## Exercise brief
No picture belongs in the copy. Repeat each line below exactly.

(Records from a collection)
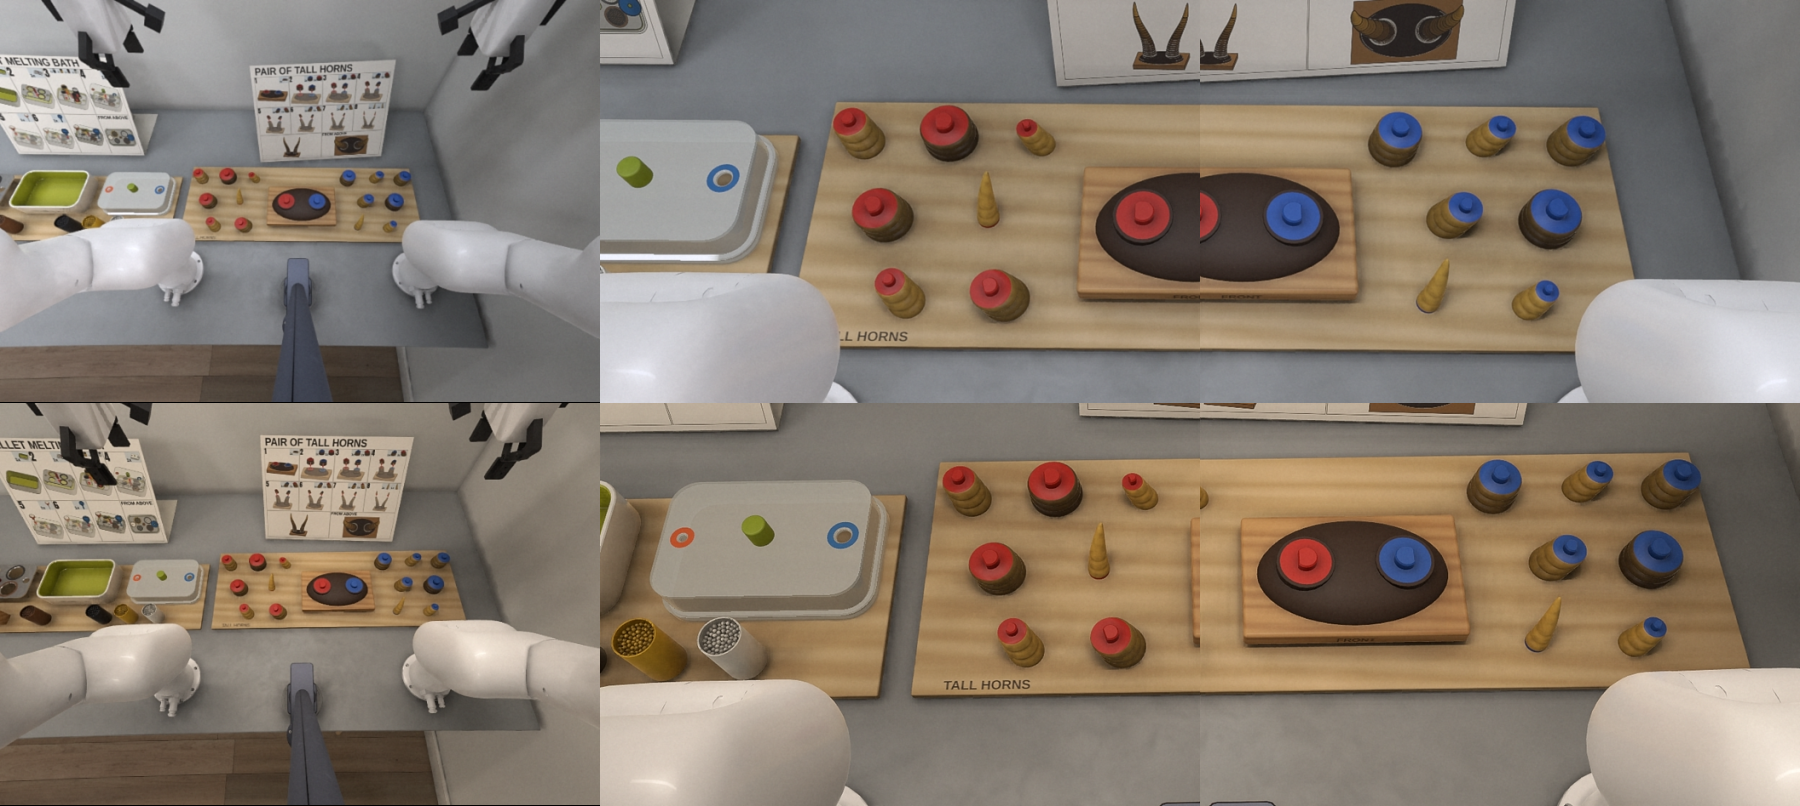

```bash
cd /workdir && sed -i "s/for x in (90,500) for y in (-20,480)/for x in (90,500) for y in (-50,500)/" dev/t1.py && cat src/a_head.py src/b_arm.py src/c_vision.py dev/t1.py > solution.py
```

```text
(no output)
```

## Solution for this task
```bash
cd /workdir && sed -i "s/for x in (90,500) for y in (-20,480)/for x in (90,500) for y in (-50,500)/" dev/t1.py && cat src/a_head.py src/b_arm.py src/c_vision.py dev/t1.py > solution.py
```

```text
(no output)
```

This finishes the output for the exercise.